Grading the Cleveland Browns draft class for 2022
By Chad Porto
Overall Grade
Let’s look at what the Browns did in this draft.
- Skipped over better prospects to accumulate mid-round picks, which usually don’t last past their first contract.
- Drafted three defensive linemen to aid depth, but none who jump out as starters.
- Drafted two wide receivers to aid depth, but none who jump out as starters.
- Ignored safety but drafted another corner.
- Traded away the team’s best tackler in the secondary.
- Acquired more mid-to-late round draft picks in the process.
- May have found some late-round gems.
- Drafted a kicker.
I mean, when it’s spelled out it’s not a great draft. It could’ve been. Had the Browns taken Skyy Moore or Alec Pierce at No. 44, then gotten guys like Martin Emerson or Perrion Winfrey, then I would have a much different view on this draft.
Just because you take a player at a position of need doesn’t mean you picked the right player. Let’s think back to 2011. The Browns needed a wide receiver and Julio Jones was on the board. They traded down because, like Andrew Berry, that regime valued draft picks over players. So they traded down and took Greg Little in the second. They knew better than everyone else in the NFL, after all. They had Little higher on their boards than Jones.
Did the Browns just do the same thing with David Bell? Don’t say this isn’t the same situation, as Berry took Jedrick Wills, who is average at best, over Tristan Wirfs, a top 10 linemen. I don’t need another example, as that one was his first pick and is continually being wheeled out to show that Berry isn’t perfect and far from successful at drafting. In fact, the Browns are still trying to find one starter on the defensive line in three drafts.
Berry has taken four defensive linemen in three years, and none of them look to be starters. Will he get a fourth draft to finally find a starter?
In fact, outside of Greg Newsome and Jeremiah Owusu-Koramoah, how many of the guys that Berry picked can you say are looking like second-contract type players? Even those two are unknowns because they could always fall off or become injury-plagued. I’ve been very high on past Berry drafts but the trading down was a mistake in my opinion and since this is purely my opinion, I’m going to flex that.
This draft looks like it sucked. I was wrong about the first two of his drafts, proclaiming how good they looked, and they are anything but. So I’m going to go with my gut and just say this is a disappointing draft.

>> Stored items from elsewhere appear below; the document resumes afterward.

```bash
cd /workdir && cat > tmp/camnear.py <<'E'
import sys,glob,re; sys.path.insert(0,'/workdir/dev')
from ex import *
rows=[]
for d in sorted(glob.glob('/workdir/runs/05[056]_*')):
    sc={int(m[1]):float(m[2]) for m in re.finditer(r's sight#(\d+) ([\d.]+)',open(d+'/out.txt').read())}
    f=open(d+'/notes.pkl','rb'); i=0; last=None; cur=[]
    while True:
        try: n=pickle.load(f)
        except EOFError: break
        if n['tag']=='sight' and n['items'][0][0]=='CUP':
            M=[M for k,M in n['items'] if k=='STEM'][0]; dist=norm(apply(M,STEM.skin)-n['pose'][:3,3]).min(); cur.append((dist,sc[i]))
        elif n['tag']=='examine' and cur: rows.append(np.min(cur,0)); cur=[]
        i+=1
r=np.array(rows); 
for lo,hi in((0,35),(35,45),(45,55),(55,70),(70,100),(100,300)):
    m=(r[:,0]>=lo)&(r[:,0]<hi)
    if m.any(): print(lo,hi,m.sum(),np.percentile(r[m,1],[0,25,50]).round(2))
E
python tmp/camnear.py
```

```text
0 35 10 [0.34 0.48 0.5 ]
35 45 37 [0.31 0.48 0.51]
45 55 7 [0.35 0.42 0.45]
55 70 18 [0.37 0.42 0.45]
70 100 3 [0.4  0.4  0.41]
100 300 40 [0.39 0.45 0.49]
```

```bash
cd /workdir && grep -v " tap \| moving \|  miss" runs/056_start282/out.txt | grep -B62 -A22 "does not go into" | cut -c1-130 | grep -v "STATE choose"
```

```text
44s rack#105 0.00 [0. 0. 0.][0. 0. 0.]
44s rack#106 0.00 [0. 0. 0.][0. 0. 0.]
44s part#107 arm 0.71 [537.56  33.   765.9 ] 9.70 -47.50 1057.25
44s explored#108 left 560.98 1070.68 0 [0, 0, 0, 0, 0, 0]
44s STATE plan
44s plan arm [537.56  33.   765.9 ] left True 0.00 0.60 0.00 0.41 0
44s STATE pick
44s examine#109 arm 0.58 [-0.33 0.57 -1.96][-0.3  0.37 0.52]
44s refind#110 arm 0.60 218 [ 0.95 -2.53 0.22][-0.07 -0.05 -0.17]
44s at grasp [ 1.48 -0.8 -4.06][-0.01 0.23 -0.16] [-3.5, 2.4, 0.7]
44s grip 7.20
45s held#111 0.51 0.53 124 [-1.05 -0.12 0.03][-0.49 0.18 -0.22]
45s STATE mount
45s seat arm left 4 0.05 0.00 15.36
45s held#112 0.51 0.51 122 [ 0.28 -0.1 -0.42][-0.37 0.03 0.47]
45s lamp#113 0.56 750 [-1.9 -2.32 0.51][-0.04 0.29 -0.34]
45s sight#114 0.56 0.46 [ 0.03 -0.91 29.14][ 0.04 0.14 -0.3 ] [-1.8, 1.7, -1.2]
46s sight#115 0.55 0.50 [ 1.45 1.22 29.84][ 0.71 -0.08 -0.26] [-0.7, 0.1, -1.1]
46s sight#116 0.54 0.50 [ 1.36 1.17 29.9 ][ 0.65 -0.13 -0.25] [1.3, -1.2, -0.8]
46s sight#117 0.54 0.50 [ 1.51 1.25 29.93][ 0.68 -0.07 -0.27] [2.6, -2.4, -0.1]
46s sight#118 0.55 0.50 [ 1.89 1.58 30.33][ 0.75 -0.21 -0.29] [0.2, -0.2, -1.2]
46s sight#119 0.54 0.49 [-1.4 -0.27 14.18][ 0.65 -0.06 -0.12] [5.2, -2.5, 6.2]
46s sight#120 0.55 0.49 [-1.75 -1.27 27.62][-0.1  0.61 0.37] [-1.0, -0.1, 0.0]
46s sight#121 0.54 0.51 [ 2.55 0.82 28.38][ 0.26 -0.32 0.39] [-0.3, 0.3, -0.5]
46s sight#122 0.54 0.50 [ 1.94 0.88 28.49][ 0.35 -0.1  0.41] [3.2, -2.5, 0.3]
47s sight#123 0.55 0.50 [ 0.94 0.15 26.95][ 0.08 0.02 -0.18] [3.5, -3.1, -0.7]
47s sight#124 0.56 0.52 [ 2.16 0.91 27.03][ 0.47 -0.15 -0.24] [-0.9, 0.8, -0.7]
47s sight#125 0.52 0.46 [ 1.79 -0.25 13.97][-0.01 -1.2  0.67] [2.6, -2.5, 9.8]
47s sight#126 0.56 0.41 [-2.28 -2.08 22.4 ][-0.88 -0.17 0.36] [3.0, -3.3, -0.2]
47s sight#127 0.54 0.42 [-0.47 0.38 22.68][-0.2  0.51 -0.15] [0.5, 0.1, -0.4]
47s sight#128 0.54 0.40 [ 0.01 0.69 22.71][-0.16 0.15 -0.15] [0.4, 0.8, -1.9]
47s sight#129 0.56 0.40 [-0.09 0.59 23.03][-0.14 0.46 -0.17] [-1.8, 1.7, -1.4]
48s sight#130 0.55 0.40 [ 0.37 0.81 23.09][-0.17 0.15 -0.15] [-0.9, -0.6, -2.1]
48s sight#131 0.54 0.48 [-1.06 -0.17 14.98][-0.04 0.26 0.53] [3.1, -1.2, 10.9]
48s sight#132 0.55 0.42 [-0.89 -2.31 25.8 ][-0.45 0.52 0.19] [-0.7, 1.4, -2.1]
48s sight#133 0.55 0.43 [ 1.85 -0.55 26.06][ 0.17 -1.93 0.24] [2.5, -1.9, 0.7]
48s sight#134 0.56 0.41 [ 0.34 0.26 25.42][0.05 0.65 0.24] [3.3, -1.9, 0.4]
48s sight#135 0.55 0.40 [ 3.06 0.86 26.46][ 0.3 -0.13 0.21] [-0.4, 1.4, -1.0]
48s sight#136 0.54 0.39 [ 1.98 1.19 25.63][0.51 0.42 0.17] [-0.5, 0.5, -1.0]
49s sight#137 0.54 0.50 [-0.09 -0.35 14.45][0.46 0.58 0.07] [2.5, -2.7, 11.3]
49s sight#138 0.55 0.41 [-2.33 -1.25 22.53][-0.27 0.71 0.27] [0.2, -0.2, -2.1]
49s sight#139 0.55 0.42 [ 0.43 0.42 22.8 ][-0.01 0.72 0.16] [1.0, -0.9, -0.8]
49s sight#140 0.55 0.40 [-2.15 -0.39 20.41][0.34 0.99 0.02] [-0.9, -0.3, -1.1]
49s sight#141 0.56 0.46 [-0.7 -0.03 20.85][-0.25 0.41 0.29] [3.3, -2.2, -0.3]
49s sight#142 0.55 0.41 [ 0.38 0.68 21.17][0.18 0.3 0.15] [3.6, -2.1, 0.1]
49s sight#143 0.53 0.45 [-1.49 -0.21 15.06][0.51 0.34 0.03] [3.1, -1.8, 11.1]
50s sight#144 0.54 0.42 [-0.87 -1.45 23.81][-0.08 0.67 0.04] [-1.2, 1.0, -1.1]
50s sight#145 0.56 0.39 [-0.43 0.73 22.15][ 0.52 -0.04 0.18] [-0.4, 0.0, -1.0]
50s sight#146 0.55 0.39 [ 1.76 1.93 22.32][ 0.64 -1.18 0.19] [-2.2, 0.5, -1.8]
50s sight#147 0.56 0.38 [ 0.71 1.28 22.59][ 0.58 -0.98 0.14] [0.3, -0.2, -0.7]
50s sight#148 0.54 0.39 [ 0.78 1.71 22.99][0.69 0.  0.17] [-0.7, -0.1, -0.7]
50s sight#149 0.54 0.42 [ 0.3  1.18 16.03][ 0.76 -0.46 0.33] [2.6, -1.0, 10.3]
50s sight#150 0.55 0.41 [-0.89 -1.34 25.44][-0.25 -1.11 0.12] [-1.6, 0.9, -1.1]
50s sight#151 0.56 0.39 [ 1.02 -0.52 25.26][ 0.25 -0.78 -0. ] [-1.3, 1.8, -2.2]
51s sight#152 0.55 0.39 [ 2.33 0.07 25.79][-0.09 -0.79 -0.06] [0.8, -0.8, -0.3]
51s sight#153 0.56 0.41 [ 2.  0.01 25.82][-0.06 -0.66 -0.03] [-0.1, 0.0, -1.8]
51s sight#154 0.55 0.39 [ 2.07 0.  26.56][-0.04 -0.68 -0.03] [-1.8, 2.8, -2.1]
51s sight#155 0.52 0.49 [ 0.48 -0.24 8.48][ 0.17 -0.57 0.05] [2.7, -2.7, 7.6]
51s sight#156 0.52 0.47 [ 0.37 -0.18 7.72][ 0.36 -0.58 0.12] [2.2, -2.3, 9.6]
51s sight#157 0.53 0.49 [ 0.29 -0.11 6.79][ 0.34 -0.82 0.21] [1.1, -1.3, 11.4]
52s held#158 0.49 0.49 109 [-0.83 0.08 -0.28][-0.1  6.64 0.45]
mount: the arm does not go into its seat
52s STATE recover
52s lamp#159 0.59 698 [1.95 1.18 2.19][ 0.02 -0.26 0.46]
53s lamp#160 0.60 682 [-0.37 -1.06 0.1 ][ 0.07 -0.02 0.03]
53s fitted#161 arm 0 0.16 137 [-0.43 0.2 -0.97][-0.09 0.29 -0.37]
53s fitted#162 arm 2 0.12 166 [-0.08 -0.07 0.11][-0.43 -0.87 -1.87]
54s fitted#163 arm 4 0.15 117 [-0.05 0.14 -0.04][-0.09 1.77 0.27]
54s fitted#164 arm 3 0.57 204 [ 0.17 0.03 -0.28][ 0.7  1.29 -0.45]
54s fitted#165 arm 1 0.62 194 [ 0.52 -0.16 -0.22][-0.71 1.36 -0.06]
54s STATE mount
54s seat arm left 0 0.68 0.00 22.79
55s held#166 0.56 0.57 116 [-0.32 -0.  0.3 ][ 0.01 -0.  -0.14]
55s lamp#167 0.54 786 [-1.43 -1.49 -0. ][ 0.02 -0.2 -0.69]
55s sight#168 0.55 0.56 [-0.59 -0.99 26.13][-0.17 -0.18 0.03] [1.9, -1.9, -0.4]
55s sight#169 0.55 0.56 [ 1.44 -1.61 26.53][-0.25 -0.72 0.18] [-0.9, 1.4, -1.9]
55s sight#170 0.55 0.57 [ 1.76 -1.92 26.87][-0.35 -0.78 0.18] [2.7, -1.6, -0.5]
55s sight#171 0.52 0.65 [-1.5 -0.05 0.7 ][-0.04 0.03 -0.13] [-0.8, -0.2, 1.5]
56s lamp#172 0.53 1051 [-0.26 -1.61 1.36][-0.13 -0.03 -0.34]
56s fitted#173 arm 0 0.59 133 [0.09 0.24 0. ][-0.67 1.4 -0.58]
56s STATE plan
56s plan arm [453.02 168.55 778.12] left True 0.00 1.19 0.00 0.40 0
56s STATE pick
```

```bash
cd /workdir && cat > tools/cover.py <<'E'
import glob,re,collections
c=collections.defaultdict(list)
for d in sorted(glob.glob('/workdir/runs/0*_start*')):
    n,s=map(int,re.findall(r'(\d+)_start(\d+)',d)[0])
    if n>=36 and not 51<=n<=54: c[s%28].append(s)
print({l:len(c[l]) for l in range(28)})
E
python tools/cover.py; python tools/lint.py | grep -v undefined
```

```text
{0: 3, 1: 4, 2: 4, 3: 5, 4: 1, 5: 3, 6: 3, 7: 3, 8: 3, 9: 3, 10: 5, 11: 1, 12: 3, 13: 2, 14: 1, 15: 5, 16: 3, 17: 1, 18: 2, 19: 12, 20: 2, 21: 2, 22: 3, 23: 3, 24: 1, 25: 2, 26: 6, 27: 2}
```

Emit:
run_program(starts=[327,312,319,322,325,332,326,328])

David Bell may stick around but he was a fourth-round pick and should’ve been a second receiver taken. He should not have been the reason the Browns felt comfortable in trading out of the second and passing on some of the studs still there.
I’m not just going to give them an ‘F’, however. We’re going to do this like you would get a GPA. Each pick was assigned a letter grade and we’re giving each letter grade a point value. Just like in school, A’s are four points, B’s are three, C’s are two, D’s are one, and F’s are zero.
The Browns had nine picks, with 17 points overall when all the grades are added up. That’s a 1.88, which on the GPA scale is a D+. If this grade upsets you, then make sure those players I was hardest on proves me wrong.